Education:
- BA: University of Wisconsin
- MA: University of Chicago
- PhD: University of Illinois
Publications:
- original work in Monatshefte, German Quarterly, American Indian Quarterly, elsewhere
- translations in Asymptote, Fictionable, Denver Quarterly, Chicago Review, Theater Magazine, MOCAK, University of California Press, University of Illinois Press, elsewhere
Employment:
On-and-off professor of English, German, Humanities at public and private universities (University of Illinois, City Colleges of Chicago, North Central College, East-West University)
Lebenslauf: The Run for My Life
I like the German word for CV–Lebenslauf–literally the run for your life. The course your life has taken. Traditionally, written by hand in cursive, the Lebenslauf was penned in narrative form, telling the tale of your life from birth onward. It had contour enough to put accomplishments and failures into context.
A couple years ago, I was invited to write a guest blog that felt a little like a Lebenslauf. The piece, “Careful What You Look Like” details only one snapshot from a life lived on three continents in as many languages, and across the whole economic spectrum: from welfare class to millionaire’s “daughter.” Not “looking the part” has been a constant over the now sixty-plus year run which threatened to come to a swift close almost a decade ago, but didn’t.
Since 2017, the material reality of an expiration date has hung over my head: six months to a year they said, and assigned me to a palliative oncologist.
December 2017. Stage IV lung cancer, metastasized to my brain.
Dec 6, 2017: Results of a cranial MRI read: “These findings are compatible with metastatic disease … .” All our phones began ringing off the hook. As instructed, we raced to the ER where we were greeted by a team of oncologists.
On Dec 8, a neurosurgeon removed a 2 cm metastatic lesion. At the first post-op visit, I quipped: “I suppose you’re here to talk to me about the approximate size of my favorite tumor?” That’s the title of short story by Sherman Alexie. The refrain became a long-standing joke between me and hospital staff during my week-long stay. After my discharge, I returned to deliver a bag of treats that included a copy of Alexie’s The Lone Ranger and Tonto Fistfight in Heaven for the break room.
Indian humor. It’s not for everyone. But the work of Sterlin Harjo and others has given us permission to laugh again.

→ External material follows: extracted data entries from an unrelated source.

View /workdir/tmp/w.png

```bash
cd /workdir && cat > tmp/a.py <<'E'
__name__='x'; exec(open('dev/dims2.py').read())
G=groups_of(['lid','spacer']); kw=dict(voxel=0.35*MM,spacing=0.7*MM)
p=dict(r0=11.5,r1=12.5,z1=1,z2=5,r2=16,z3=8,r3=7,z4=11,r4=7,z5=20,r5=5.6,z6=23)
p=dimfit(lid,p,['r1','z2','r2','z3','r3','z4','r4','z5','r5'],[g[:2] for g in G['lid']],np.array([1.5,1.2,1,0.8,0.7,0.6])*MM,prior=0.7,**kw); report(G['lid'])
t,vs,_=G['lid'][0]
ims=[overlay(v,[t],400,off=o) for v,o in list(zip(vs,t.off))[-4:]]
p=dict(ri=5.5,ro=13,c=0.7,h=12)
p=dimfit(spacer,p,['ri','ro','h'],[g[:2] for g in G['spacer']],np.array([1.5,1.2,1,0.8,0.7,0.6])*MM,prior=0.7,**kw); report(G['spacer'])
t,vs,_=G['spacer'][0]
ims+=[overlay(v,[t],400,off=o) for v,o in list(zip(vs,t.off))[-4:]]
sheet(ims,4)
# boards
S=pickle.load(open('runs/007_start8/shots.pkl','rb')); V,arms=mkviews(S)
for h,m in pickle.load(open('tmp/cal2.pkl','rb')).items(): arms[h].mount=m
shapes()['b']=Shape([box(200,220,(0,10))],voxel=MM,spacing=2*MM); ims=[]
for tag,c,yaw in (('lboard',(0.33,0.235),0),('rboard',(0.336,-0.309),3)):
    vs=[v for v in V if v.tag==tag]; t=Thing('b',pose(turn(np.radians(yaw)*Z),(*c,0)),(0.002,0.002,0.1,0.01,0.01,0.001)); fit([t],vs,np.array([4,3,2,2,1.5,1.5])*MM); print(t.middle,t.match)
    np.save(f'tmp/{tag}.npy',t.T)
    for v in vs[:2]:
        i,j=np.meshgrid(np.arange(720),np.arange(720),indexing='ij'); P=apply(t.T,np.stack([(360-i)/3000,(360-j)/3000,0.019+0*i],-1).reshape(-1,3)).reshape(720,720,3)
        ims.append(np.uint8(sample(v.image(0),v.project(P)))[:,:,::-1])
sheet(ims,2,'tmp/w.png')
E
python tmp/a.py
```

In January 2018, they screwed a steel frame onto my head and stuck me in a gammaknife radiation chamber for a couple hours to knock out the remaining lesions. After that, chemo, radiation, more chemo, more radiation. Finally, immunotherapy. The treatment was “experimental” at the time. Now it’s first-line standard of care for advanced non-small-cell lung cancer.
Truth be told: cancer has been kind. Statistically, I’m not supposed to be here. Others have fared far worse with this disease, most of them are dead.
Even before the cancer journey, my life was anything but a straight-line run. Telling the whole truth about a life like mine is risky business. Because you don’t get “extra credit” for having pulled yourself up by non-existent bootstraps, or for overcoming obstacles few others in your income/education bracket have known.
Imposter syndrome is real, the playgrounds where you never fit in are never far away and the biggest bully you’ll ever stare down is yourself. A shrink once looked at my CV and asked: “You don’t believe any of this is real, do you?”
People with my background aren’t supposed to live the life I’ve led. When we do, we’re expected to pretend we didn’t. Things can get hairy when we get caught “oversharing”– pinching ourselves in public, trying to make it real.
Most recently, I’ve been collaborating with Aaron M. Sayne, a translator I first met in the early 2000s, when we struck up conversation based on shared interest in Elfriede Jelinek. For years, we’d been reading and providing mutual feedback on each other’s work. In 2024, we formalized our collaboration as a translator team with the publication of a short story by Helga Schubert (Ingeborg Bachmann Prize, 2020). Schubert’s “On Getting Up” appeared in the British literary journal, Fictionable in Winter, 2024.
Our collaboration has continued since then, with one highlight being Johanna Sebauer’s delightful story “Pickeled” published in Asymptote in January 2025. We’ve got a few irons in the fire, and hope to report on more good news soon.
* Publications, education and employment history through 2011 under the name Lilian M. Friedberg.